Rising PSA's after treatment - an answer

Posted by dpcarriere @dpcarriere, May 12, 2022

First let me reintroduce myself. I'm one of the grade 10's. An aggressive 10 at that so I have to be on top of things - the alternatives aren't attractive. I've had Proton Beam Therapy with Lupron. Lupron prior to Proton Beam to lower tumor activity and continuing post to prevent reoccurance - just in case.

Now then - I've seen a lot of queries regarding PSA values after treatments, whatever the treatment is. The questions have been - what's a good value, or what's a bad value, or what do any changes mean?

Here's the bottom line. No two of us are alike. Thank God for that!! So no two tumors are alike either. This whole cancer treatment protocol is pretty much individual with some common threads. So the answer to PSA values as I understand the big picture is not one of specific values. Your PSA of 0.9 may be of some value to you but meaningless to me. What IS of value is a trend line. Spot numbers are of little to no value. What your physician is looking for is a trend line. PSA values over time are the numbers of consideration. Bye and large this is a slow growing tumor - which is why I'm still here and able to report in every now and then. Again, the answer is a TREND LINE. You will be alarmed when your PSA's are continuously rising. Else enjoy a scotch with me. Happy day.

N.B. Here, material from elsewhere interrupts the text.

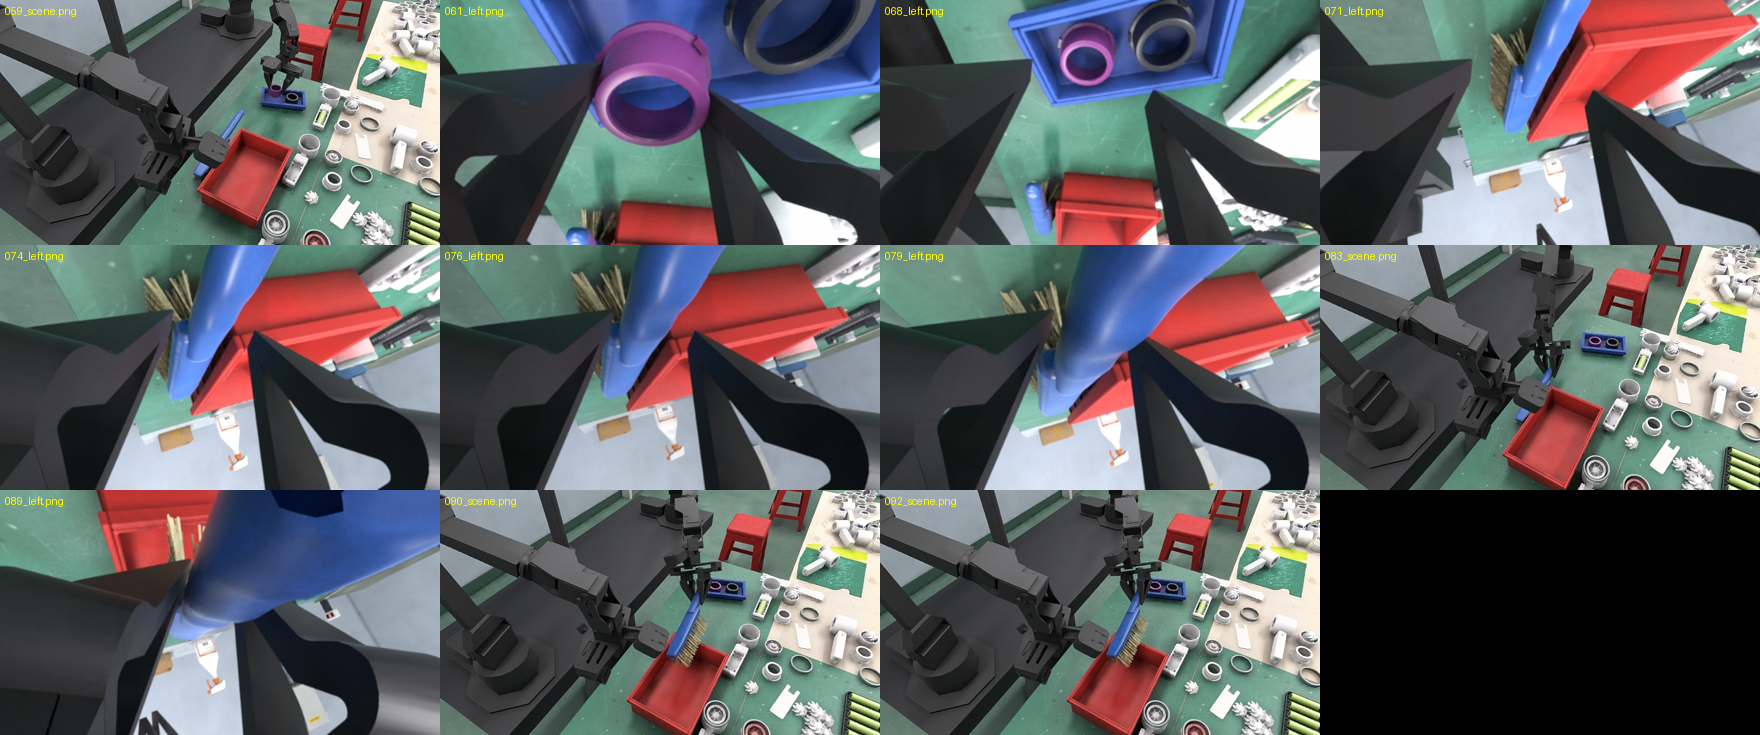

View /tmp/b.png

Interested in more discussions like this? Go to the Prostate Cancer Support Group.

@consultant

That pretty much sums up the point I was making but I was referring to treatment strategies at much earlier stages. So the paper essentially contradicts what I'm advocating but I still question how solid the data is given very few patients probably did triplet when they were pre-(clinical) metastatic. Regarding certain cohorts of mHSPC patients it states:

"While early, aggressive treatment intensification with triplet regimens, with or without primary radiotherapy, may seem attractive in this cohort of patients to maximize survival outcomes, the reality is that such “maximal” treatment intensification is unnecessary in the majority of these patients."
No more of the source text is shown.